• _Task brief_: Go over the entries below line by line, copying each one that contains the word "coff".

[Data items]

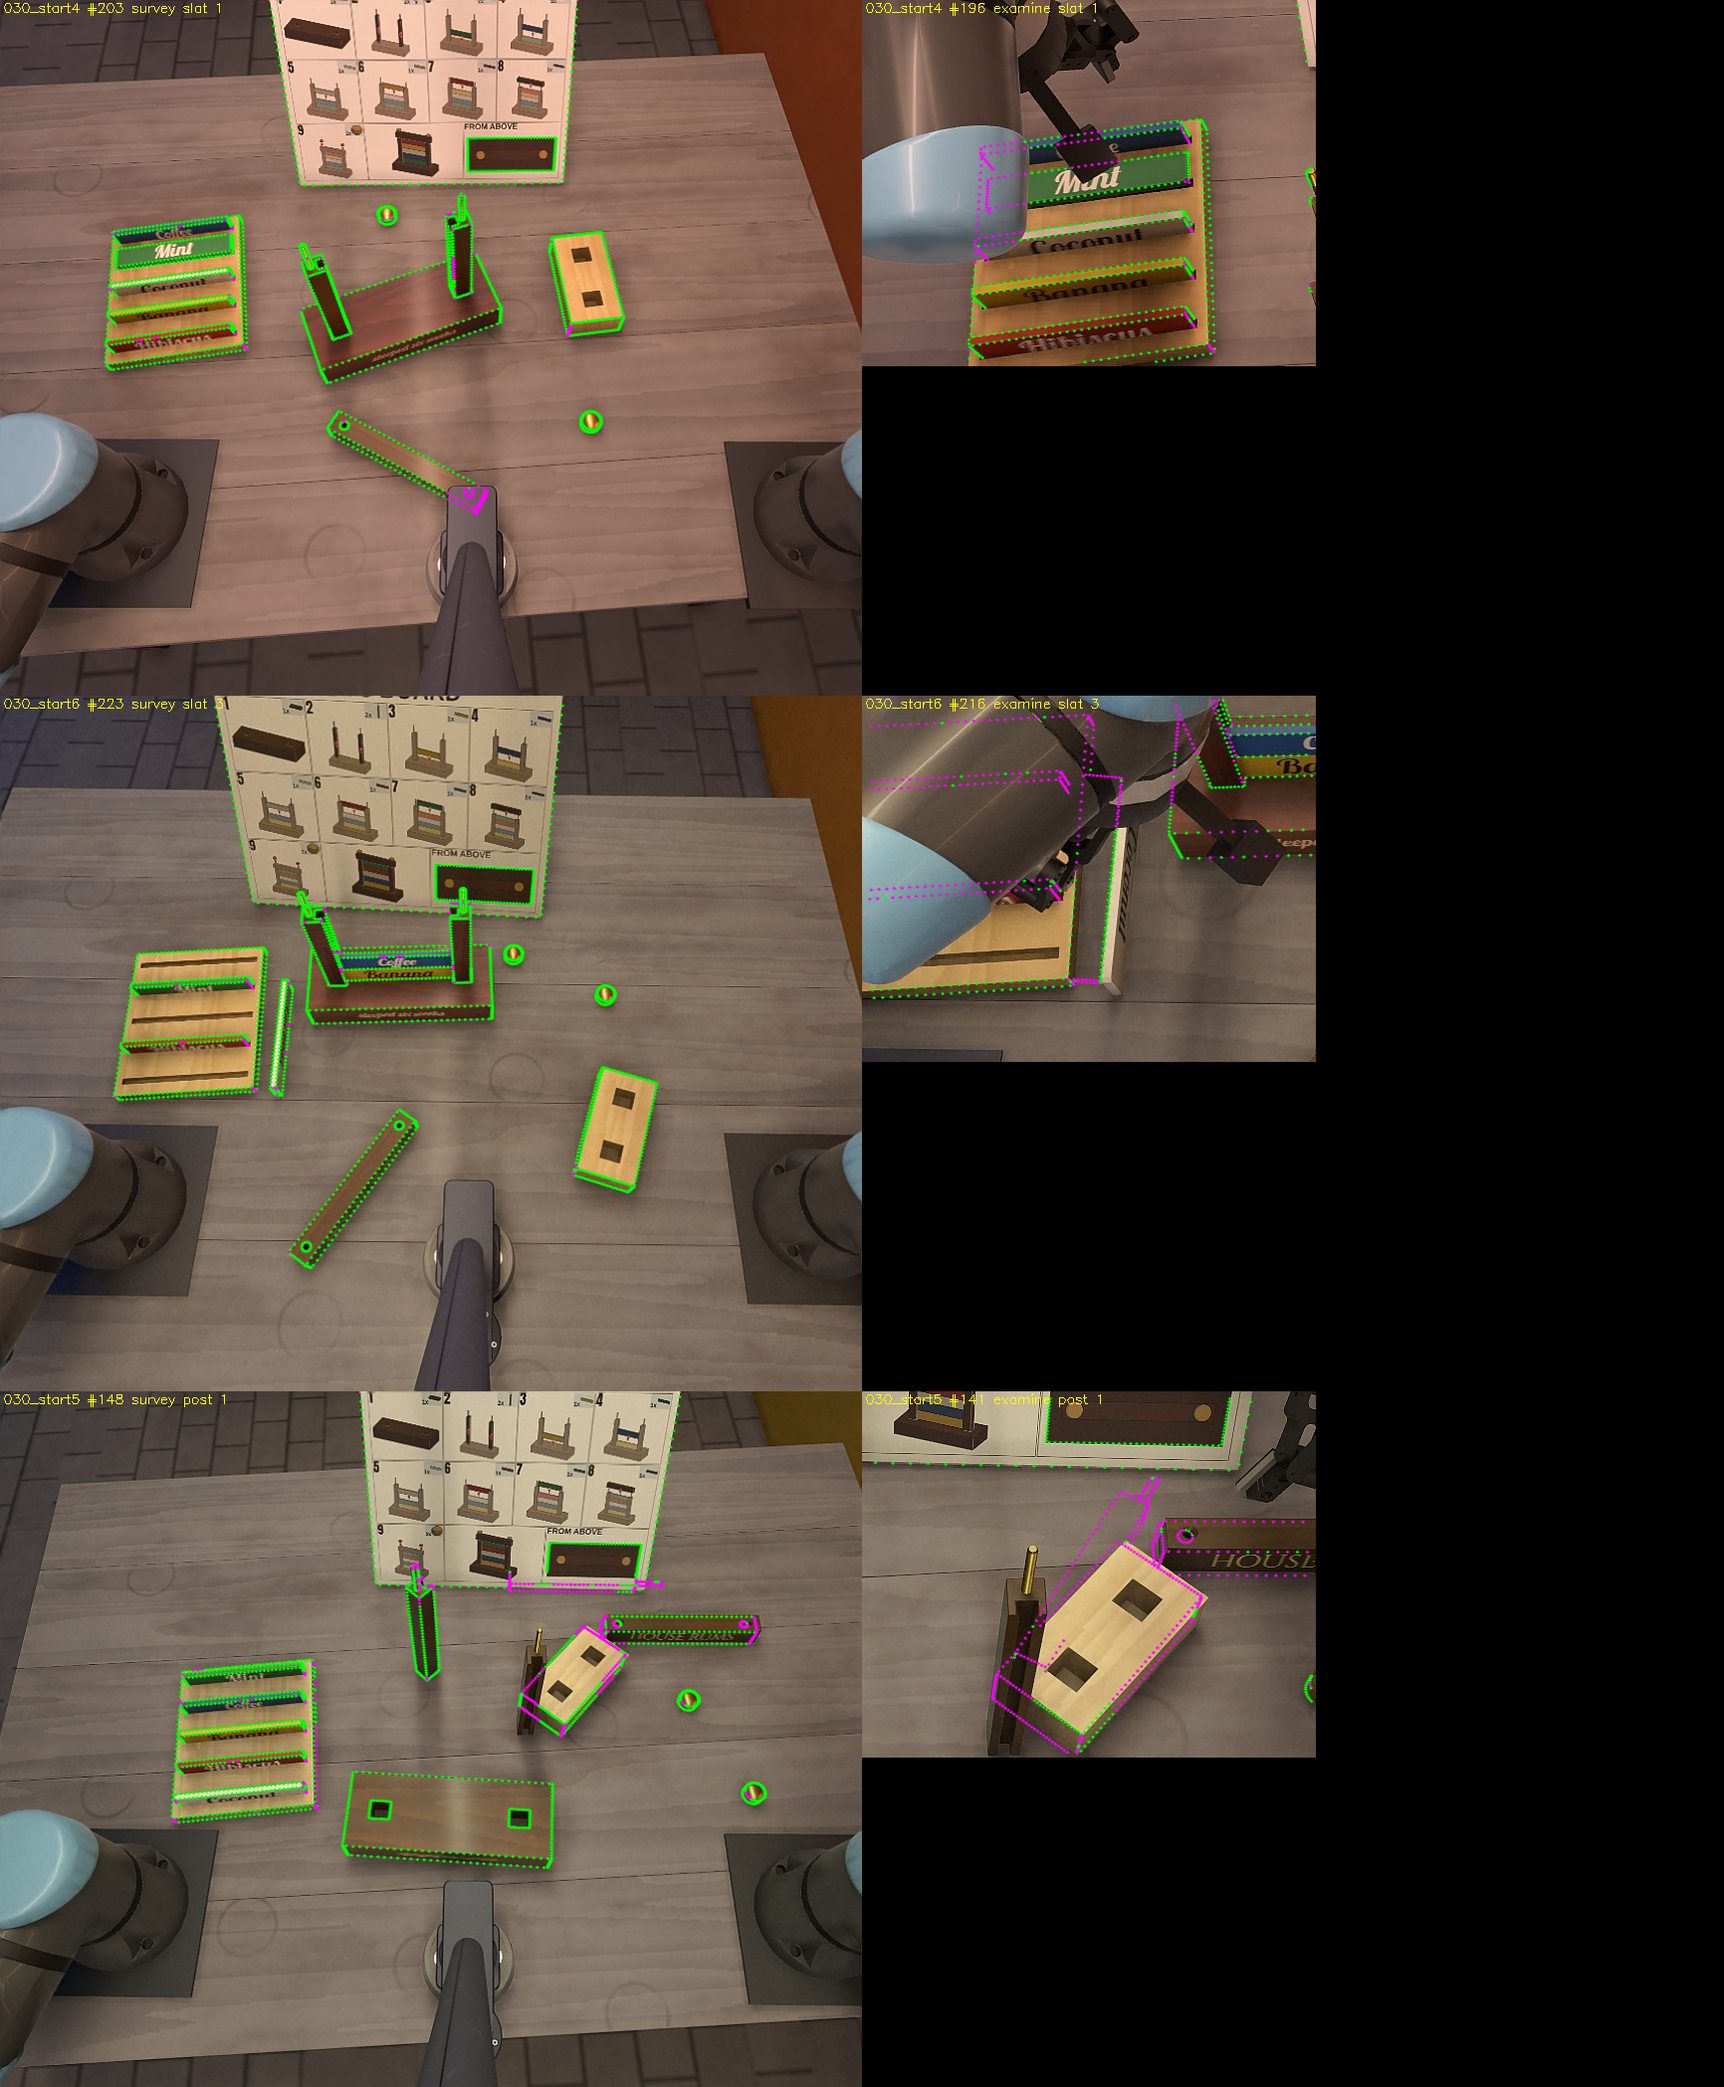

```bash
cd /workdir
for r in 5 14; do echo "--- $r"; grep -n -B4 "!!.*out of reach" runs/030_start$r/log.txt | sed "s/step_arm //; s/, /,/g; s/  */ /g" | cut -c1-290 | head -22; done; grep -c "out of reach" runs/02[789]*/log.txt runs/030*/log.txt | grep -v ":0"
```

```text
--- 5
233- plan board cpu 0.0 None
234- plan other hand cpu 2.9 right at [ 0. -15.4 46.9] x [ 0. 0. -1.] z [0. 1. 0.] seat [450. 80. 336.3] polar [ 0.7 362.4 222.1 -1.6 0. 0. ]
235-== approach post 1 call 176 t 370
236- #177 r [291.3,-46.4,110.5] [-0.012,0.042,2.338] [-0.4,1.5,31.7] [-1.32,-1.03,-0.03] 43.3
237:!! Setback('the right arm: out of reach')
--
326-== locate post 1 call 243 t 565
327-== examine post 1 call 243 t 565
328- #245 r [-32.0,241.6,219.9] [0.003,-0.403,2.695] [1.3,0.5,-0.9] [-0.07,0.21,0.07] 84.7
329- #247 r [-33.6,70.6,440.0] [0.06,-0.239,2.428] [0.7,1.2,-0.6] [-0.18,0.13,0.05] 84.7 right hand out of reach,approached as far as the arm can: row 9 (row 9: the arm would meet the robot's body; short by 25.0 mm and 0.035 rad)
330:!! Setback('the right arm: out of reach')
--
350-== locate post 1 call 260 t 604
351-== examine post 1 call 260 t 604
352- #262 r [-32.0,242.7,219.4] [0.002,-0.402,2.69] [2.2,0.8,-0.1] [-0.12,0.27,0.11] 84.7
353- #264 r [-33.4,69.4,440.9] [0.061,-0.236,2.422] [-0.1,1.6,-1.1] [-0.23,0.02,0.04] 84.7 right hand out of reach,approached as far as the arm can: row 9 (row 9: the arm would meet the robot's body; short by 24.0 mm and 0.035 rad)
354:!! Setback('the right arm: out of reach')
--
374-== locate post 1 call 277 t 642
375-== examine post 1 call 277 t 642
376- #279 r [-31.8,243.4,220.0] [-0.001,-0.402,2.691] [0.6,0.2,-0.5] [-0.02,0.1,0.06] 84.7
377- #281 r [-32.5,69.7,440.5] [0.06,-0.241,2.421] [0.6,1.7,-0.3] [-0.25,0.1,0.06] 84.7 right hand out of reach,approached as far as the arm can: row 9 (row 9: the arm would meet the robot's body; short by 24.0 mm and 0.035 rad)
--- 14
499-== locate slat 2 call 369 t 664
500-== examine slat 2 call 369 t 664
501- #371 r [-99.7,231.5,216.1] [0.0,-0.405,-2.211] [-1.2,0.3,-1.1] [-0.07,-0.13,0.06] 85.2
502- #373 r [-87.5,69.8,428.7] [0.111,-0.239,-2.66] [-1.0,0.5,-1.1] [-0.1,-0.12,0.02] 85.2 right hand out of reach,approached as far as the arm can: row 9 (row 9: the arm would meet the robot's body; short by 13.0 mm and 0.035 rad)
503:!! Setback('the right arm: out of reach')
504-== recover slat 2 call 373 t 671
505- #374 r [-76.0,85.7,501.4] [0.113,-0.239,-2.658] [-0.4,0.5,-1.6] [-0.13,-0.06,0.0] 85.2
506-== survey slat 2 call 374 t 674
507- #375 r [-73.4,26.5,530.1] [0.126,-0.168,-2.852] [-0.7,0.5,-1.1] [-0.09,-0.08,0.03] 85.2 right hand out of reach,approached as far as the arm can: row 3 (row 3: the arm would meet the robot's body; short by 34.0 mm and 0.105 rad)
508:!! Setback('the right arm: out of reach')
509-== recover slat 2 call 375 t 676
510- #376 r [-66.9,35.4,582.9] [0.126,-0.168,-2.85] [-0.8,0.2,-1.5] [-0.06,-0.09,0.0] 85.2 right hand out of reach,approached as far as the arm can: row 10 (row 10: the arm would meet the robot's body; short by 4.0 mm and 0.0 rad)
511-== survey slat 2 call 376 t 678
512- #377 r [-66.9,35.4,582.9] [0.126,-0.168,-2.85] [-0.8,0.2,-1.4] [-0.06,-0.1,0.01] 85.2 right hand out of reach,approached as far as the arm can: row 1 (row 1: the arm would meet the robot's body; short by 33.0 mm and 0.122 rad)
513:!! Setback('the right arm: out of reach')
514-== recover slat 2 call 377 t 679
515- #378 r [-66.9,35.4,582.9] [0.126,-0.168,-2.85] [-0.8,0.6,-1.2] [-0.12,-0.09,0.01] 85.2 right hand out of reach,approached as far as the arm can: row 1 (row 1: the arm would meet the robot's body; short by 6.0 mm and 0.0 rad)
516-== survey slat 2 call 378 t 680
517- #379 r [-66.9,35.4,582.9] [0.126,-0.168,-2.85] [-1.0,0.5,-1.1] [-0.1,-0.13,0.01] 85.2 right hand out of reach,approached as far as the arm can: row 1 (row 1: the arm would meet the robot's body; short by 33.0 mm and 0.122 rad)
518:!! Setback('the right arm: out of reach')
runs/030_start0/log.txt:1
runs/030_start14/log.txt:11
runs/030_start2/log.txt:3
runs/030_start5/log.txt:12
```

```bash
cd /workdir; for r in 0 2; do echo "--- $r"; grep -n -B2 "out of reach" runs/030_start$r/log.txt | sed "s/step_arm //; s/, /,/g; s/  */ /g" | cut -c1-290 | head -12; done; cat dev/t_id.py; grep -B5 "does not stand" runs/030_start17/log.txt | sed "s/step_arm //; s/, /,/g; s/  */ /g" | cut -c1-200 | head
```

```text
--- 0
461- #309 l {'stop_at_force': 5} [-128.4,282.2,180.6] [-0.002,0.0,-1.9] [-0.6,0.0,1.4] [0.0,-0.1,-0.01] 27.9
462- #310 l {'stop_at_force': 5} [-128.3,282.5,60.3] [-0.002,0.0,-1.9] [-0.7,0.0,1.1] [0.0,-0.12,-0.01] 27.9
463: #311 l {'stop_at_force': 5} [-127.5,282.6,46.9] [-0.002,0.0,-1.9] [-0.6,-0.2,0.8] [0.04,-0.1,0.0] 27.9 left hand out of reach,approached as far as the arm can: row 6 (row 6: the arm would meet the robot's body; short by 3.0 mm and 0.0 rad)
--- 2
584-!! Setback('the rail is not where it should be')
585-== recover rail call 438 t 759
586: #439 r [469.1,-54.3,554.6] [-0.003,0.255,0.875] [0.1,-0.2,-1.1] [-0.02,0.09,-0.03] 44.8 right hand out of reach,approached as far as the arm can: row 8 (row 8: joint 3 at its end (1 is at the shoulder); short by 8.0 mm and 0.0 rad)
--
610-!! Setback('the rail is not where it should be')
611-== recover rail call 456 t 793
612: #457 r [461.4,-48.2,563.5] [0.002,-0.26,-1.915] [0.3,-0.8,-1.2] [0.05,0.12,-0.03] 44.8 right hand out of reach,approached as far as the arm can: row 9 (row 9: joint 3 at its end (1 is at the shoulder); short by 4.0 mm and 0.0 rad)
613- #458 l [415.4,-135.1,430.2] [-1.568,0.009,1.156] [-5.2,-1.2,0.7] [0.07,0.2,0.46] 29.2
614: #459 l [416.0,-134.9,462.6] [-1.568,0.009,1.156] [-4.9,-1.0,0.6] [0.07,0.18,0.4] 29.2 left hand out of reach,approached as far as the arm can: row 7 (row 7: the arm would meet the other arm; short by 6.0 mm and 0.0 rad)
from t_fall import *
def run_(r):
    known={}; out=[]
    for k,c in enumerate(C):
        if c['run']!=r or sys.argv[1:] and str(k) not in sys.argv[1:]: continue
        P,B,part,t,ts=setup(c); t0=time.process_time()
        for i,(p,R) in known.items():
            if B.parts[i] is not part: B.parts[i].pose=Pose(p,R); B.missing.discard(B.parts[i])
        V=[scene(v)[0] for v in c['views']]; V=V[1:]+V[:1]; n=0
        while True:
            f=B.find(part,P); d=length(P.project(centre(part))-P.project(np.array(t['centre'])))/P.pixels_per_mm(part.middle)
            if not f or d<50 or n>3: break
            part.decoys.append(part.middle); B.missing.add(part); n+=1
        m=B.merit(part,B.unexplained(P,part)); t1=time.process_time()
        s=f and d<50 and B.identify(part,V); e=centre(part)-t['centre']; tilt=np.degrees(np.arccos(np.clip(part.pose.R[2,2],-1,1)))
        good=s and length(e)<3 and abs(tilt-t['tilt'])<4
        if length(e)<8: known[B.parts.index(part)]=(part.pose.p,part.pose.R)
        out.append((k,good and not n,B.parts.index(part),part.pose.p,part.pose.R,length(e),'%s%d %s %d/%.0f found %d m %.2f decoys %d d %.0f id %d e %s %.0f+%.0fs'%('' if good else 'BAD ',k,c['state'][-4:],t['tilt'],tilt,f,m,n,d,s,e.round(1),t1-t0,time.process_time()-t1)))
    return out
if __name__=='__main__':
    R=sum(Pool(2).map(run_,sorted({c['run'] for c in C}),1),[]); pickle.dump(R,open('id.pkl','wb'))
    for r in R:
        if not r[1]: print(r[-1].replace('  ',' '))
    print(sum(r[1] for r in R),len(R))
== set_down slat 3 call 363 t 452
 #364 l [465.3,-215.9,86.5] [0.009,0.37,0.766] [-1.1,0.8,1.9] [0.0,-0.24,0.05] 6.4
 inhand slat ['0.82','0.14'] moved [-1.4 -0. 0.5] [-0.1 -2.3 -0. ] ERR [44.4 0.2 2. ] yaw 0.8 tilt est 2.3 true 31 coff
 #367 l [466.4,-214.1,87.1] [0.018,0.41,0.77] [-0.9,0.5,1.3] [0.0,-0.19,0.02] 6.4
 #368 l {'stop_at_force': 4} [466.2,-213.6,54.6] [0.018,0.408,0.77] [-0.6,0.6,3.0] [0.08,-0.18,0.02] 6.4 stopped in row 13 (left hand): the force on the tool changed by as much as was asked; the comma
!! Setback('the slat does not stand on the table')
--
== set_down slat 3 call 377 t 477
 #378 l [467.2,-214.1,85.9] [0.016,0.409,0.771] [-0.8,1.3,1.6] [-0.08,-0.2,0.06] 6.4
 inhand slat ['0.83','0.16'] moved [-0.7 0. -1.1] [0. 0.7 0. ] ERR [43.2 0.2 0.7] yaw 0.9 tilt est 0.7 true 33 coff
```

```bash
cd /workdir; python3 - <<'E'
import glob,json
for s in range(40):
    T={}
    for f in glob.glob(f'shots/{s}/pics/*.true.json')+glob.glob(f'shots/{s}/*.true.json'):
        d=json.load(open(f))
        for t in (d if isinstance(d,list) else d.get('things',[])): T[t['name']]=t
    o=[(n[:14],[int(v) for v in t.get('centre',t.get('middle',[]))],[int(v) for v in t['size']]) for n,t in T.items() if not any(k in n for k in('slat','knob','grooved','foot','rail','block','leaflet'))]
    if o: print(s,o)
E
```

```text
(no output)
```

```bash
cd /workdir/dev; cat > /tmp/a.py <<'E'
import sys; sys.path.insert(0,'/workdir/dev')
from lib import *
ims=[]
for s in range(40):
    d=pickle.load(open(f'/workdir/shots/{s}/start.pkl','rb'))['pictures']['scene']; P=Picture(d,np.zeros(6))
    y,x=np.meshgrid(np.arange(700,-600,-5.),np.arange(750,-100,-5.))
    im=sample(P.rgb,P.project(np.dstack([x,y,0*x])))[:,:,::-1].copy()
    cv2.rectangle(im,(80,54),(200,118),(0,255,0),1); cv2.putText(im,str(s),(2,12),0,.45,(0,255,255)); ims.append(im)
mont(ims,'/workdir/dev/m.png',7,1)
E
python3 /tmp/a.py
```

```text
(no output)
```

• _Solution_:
 inhand slat ['0.82','0.14'] moved [-1.4 -0. 0.5] [-0.1 -2.3 -0. ] ERR [44.4 0.2 2. ] yaw 0.8 tilt est 2.3 true 31 coff
 inhand slat ['0.83','0.16'] moved [-0.7 0. -1.1] [0. 0.7 0. ] ERR [43.2 0.2 0.7] yaw 0.9 tilt est 0.7 true 33 coff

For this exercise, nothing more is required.